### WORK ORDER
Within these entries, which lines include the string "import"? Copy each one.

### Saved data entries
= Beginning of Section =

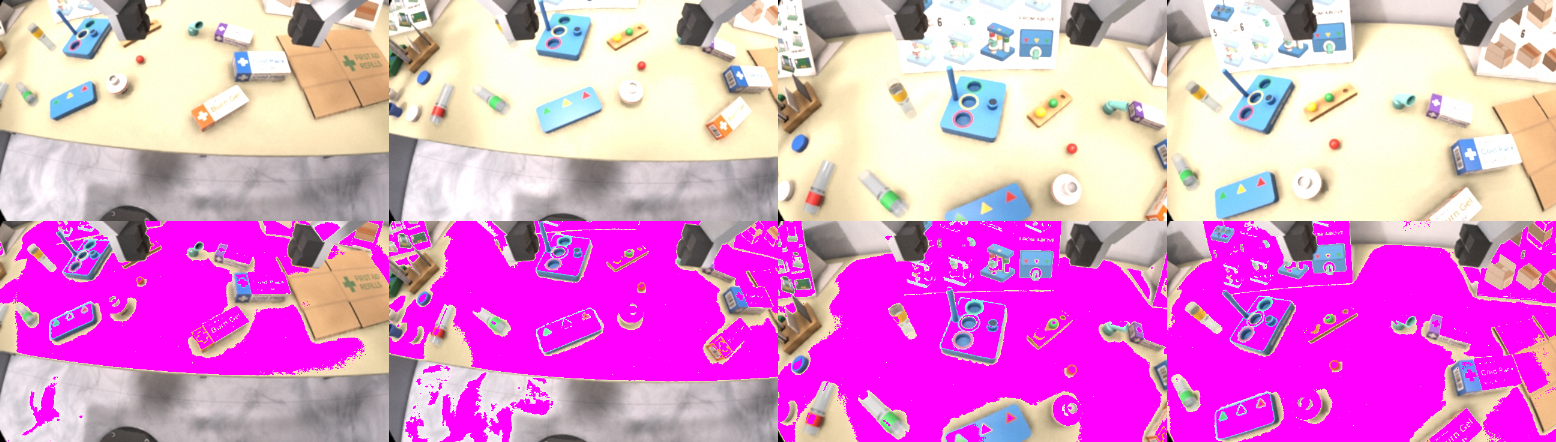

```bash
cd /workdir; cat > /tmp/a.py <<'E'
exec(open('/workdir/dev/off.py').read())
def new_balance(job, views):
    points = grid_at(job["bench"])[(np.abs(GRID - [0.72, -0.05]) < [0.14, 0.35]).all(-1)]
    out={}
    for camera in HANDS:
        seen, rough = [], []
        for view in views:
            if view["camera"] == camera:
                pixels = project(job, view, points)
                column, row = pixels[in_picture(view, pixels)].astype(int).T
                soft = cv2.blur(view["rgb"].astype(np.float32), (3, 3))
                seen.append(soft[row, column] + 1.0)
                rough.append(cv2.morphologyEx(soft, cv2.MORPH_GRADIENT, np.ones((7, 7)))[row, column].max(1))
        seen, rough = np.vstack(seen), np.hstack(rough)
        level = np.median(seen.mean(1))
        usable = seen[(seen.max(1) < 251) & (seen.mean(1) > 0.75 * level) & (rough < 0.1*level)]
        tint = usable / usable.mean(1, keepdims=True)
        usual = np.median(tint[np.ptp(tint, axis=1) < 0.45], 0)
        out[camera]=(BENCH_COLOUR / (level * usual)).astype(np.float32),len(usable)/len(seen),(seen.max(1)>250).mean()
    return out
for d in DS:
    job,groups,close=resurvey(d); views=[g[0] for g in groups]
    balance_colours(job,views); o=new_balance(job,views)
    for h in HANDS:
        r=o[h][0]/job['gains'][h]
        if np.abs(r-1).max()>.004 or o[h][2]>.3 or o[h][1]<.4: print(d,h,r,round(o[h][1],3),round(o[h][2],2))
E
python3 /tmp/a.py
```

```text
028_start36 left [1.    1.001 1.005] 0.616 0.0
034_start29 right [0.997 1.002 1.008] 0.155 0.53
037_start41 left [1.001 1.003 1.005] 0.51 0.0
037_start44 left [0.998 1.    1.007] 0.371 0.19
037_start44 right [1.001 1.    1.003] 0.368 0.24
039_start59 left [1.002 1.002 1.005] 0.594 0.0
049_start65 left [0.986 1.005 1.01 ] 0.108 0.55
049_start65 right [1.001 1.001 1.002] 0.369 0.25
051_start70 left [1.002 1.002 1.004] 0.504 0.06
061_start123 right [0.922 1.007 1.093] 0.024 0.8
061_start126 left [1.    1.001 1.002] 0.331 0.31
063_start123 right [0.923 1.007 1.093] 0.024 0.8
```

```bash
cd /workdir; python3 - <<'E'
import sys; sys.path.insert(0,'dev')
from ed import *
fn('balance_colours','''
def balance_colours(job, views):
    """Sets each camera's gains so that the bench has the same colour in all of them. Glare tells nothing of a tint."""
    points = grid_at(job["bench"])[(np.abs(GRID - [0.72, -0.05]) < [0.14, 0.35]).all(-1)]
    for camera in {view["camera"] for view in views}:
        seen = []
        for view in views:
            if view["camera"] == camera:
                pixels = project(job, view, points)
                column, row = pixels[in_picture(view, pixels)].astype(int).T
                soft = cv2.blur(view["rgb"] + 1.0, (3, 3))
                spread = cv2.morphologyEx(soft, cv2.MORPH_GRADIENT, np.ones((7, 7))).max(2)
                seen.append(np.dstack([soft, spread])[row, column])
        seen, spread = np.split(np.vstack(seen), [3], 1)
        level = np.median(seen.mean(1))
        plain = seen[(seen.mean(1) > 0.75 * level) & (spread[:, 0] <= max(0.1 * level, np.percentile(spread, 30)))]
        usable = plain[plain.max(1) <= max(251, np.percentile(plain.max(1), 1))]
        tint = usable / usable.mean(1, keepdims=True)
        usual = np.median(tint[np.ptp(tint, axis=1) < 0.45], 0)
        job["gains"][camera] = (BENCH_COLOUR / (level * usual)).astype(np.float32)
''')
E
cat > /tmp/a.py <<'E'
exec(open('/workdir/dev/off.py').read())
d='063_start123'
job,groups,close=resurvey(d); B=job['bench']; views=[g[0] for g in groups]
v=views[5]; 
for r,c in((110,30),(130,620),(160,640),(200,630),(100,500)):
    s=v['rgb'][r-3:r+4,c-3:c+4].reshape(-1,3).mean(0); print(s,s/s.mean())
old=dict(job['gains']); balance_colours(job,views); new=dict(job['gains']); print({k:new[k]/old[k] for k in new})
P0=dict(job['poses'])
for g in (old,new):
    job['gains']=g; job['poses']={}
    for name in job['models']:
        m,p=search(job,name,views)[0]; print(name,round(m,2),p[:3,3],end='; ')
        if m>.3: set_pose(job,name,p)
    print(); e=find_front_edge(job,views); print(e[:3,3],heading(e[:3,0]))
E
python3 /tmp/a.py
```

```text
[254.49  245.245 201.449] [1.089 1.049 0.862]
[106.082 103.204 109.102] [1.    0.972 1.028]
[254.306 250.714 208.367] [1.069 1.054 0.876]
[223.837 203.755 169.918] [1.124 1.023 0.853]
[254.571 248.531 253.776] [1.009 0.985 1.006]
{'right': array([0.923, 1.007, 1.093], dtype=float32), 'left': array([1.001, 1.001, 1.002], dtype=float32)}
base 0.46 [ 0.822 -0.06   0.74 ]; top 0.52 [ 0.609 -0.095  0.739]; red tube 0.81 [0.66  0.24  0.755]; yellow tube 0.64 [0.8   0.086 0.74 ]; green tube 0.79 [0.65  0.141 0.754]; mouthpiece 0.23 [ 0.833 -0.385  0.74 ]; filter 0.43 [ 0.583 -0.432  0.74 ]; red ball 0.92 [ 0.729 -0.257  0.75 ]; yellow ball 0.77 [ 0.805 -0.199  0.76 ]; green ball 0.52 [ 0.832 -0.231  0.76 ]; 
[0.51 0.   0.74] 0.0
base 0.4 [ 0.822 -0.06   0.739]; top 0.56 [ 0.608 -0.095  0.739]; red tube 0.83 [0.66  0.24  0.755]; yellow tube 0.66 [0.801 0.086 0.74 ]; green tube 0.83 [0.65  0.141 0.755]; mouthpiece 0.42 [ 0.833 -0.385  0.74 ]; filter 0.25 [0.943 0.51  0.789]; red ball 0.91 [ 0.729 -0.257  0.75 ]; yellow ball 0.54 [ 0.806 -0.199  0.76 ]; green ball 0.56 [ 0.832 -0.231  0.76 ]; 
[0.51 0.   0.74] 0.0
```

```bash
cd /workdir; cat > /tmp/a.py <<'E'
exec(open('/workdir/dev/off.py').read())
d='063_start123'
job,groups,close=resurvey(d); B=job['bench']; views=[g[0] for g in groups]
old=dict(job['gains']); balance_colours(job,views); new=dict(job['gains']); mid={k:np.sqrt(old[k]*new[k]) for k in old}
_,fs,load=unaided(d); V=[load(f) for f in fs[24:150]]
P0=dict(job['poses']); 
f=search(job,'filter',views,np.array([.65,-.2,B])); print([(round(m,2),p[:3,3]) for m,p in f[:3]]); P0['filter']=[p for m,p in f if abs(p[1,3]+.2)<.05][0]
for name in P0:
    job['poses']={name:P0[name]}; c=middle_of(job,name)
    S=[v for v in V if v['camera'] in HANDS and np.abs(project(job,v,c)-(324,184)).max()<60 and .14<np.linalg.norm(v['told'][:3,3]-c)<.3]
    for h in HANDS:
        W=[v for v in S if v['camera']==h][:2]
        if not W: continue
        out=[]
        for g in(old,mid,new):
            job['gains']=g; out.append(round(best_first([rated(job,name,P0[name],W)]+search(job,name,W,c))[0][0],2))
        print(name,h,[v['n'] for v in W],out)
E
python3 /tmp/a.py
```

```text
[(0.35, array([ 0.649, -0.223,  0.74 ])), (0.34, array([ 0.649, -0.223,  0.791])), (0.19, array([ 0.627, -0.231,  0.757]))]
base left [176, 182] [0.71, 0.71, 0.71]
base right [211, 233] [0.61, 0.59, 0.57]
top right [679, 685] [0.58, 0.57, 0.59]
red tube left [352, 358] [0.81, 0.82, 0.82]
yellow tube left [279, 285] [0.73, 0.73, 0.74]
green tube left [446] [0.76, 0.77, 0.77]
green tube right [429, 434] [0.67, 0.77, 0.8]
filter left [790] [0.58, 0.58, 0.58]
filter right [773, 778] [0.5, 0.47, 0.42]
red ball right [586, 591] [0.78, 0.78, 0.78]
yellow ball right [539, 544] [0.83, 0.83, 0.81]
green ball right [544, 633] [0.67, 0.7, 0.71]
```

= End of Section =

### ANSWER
import sys; sys.path.insert(0,'dev')
from ed import *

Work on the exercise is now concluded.